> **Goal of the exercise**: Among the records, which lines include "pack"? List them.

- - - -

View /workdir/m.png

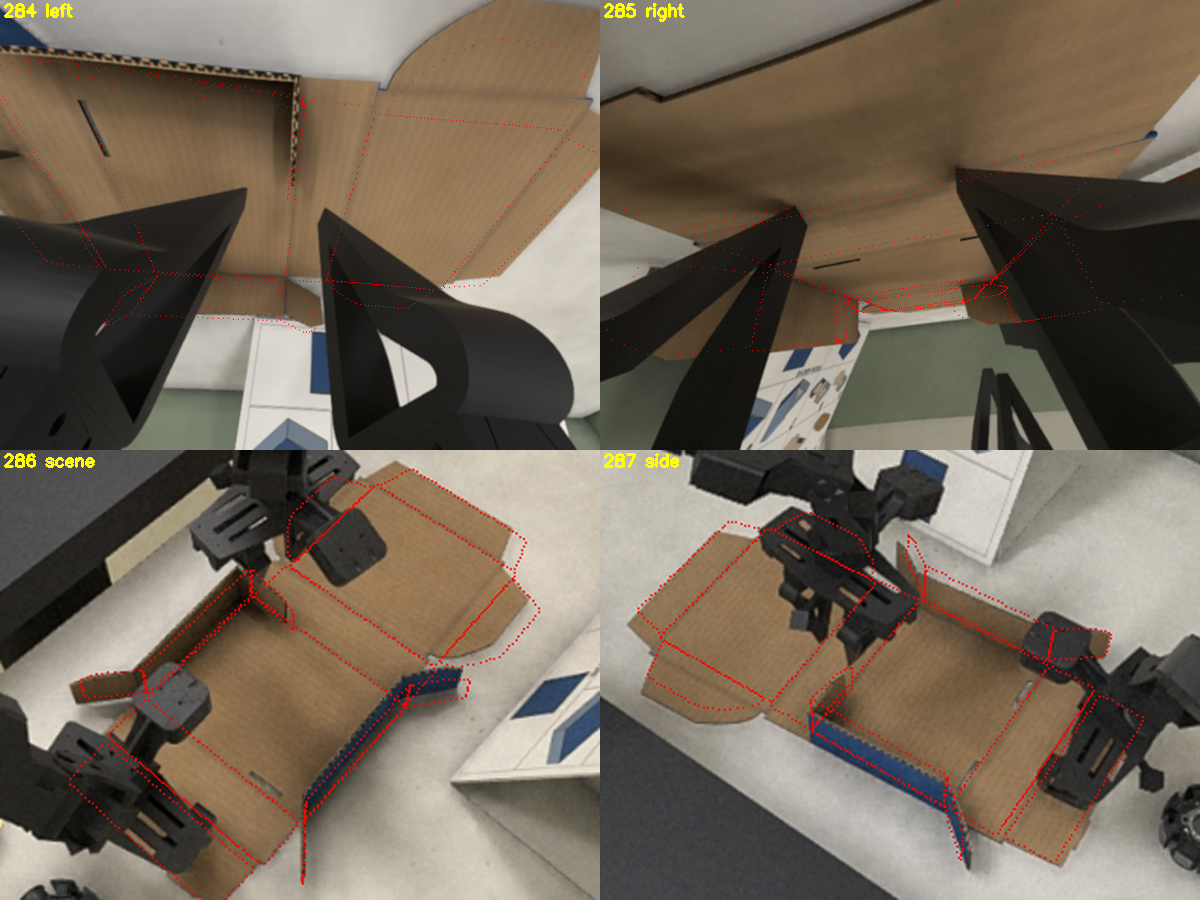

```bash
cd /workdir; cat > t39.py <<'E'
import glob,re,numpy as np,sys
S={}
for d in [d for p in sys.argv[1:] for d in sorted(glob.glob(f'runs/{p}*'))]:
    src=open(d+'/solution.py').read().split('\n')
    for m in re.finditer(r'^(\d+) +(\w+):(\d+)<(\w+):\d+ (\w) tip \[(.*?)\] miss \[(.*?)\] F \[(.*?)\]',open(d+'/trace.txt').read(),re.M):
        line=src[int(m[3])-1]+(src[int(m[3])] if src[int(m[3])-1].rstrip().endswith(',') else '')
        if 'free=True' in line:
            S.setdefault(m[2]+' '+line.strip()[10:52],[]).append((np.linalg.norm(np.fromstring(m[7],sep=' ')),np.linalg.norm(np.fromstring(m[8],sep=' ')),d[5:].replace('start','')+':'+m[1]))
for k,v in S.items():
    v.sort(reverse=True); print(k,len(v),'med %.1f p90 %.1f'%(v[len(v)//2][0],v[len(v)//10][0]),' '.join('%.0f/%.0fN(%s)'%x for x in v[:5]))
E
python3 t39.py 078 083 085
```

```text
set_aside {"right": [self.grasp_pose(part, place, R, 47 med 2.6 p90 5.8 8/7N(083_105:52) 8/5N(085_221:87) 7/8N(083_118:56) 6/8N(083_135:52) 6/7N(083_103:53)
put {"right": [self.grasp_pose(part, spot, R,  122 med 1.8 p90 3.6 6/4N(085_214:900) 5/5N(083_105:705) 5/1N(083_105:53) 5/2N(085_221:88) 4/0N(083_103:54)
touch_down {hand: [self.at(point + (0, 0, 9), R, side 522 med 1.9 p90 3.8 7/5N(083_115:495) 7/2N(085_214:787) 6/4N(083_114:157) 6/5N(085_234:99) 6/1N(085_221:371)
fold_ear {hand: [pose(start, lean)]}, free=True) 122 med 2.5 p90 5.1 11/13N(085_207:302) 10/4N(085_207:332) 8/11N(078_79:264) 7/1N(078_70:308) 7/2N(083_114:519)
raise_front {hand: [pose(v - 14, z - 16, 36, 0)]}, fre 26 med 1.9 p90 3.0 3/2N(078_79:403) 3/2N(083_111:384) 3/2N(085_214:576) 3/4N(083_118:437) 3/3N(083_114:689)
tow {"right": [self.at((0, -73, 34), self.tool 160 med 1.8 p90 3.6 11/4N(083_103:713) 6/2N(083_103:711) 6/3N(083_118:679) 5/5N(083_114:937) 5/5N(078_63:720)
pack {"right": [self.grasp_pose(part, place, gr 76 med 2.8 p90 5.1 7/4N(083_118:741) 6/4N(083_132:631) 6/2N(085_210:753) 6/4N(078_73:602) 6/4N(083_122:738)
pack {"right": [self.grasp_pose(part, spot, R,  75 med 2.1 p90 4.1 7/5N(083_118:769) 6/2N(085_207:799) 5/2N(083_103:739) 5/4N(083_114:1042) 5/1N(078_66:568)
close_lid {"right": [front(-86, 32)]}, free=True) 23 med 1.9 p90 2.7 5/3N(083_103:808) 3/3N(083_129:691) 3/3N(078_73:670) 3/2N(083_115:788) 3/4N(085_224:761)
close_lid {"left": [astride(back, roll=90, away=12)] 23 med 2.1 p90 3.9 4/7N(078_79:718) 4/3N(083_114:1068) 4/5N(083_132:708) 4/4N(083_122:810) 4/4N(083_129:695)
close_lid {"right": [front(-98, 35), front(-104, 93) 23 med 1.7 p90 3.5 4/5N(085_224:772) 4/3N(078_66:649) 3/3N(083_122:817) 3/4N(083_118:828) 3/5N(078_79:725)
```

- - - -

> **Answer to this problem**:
pack {"right": [self.grasp_pose(part, place, gr 76 med 2.8 p90 5.1 7/4N(083_118:741) 6/4N(083_132:631) 6/2N(085_210:753) 6/4N(078_73:602) 6/4N(083_122:738)
pack {"right": [self.grasp_pose(part, spot, R,  75 med 2.1 p90 4.1 7/5N(083_118:769) 6/2N(085_207:799) 5/2N(083_103:739) 5/4N(083_114:1042) 5/1N(078_66:568)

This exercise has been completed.